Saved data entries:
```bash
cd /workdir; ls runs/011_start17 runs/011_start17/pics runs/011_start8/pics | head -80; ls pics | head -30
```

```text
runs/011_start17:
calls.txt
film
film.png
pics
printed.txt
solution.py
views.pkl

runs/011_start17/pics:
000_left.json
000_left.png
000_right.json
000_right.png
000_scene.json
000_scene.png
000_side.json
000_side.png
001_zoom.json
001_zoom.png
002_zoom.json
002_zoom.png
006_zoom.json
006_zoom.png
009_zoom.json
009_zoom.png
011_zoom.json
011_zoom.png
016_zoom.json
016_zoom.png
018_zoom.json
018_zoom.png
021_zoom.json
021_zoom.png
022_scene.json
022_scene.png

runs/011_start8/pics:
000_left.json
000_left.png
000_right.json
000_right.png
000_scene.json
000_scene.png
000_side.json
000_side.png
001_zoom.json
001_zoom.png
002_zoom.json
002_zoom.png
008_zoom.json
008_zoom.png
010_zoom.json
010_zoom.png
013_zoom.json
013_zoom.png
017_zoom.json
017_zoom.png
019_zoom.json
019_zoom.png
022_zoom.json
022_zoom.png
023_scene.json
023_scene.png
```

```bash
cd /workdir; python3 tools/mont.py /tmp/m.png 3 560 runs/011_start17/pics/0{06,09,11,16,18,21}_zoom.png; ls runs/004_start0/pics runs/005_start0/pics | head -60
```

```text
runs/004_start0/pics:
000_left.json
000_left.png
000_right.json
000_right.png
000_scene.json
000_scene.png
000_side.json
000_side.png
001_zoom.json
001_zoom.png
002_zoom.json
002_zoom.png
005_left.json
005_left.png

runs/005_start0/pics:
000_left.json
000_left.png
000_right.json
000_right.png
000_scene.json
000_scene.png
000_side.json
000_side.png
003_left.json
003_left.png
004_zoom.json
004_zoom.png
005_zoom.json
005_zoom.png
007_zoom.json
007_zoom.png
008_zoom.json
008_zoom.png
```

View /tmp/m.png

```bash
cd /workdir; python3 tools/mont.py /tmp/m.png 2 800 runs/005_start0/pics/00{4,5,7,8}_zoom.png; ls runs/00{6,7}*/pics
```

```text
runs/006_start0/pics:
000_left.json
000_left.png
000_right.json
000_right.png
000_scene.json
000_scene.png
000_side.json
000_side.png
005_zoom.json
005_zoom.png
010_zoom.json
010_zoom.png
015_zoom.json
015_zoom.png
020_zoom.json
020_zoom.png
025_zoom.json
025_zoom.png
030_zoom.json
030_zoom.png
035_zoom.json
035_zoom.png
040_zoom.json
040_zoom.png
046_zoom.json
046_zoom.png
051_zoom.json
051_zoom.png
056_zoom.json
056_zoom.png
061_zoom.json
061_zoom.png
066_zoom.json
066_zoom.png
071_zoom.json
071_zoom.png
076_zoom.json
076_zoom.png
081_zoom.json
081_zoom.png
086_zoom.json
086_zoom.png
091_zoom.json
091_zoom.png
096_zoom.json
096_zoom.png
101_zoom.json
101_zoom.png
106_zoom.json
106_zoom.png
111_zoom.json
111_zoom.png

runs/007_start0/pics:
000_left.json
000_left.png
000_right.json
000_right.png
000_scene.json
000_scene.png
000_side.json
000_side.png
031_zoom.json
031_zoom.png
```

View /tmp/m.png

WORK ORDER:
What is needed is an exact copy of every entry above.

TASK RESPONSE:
```bash
cd /workdir; ls runs/011_start17 runs/011_start17/pics runs/011_start8/pics | head -80; ls pics | head -30
```

```text
runs/011_start17:
calls.txt
film
film.png
pics
printed.txt
solution.py
views.pkl

runs/011_start17/pics:
000_left.json
000_left.png
000_right.json
000_right.png
000_scene.json
000_scene.png
000_side.json
000_side.png
001_zoom.json
001_zoom.png
002_zoom.json
002_zoom.png
006_zoom.json
006_zoom.png
009_zoom.json
009_zoom.png
011_zoom.json
011_zoom.png
016_zoom.json
016_zoom.png
018_zoom.json
018_zoom.png
021_zoom.json
021_zoom.png
022_scene.json
022_scene.png

runs/011_start8/pics:
000_left.json
000_left.png
000_right.json
000_right.png
000_scene.json
000_scene.png
000_side.json
000_side.png
001_zoom.json
001_zoom.png
002_zoom.json
002_zoom.png
008_zoom.json
008_zoom.png
010_zoom.json
010_zoom.png
013_zoom.json
013_zoom.png
017_zoom.json
017_zoom.png
019_zoom.json
019_zoom.png
022_zoom.json
022_zoom.png
023_scene.json
023_scene.png
```

```bash
cd /workdir; python3 tools/mont.py /tmp/m.png 3 560 runs/011_start17/pics/0{06,09,11,16,18,21}_zoom.png; ls runs/004_start0/pics runs/005_start0/pics | head -60
```

```text
runs/004_start0/pics:
000_left.json
000_left.png
000_right.json
000_right.png
000_scene.json
000_scene.png
000_side.json
000_side.png
001_zoom.json
001_zoom.png
002_zoom.json
002_zoom.png
005_left.json
005_left.png

runs/005_start0/pics:
000_left.json
000_left.png
000_right.json
000_right.png
000_scene.json
000_scene.png
000_side.json
000_side.png
003_left.json
003_left.png
004_zoom.json
004_zoom.png
005_zoom.json
005_zoom.png
007_zoom.json
007_zoom.png
008_zoom.json
008_zoom.png
```

View /tmp/m.png

```bash
cd /workdir; python3 tools/mont.py /tmp/m.png 2 800 runs/005_start0/pics/00{4,5,7,8}_zoom.png; ls runs/00{6,7}*/pics
```

```text
runs/006_start0/pics:
000_left.json
000_left.png
000_right.json
000_right.png
000_scene.json
000_scene.png
000_side.json
000_side.png
005_zoom.json
005_zoom.png
010_zoom.json
010_zoom.png
015_zoom.json
015_zoom.png
020_zoom.json
020_zoom.png
025_zoom.json
025_zoom.png
030_zoom.json
030_zoom.png
035_zoom.json
035_zoom.png
040_zoom.json
040_zoom.png
046_zoom.json
046_zoom.png
051_zoom.json
051_zoom.png
056_zoom.json
056_zoom.png
061_zoom.json
061_zoom.png
066_zoom.json
066_zoom.png
071_zoom.json
071_zoom.png
076_zoom.json
076_zoom.png
081_zoom.json
081_zoom.png
086_zoom.json
086_zoom.png
091_zoom.json
091_zoom.png
096_zoom.json
096_zoom.png
101_zoom.json
101_zoom.png
106_zoom.json
106_zoom.png
111_zoom.json
111_zoom.png

runs/007_start0/pics:
000_left.json
000_left.png
000_right.json
000_right.png
000_scene.json
000_scene.png
000_side.json
000_side.png
031_zoom.json
031_zoom.png
```

View /tmp/m.png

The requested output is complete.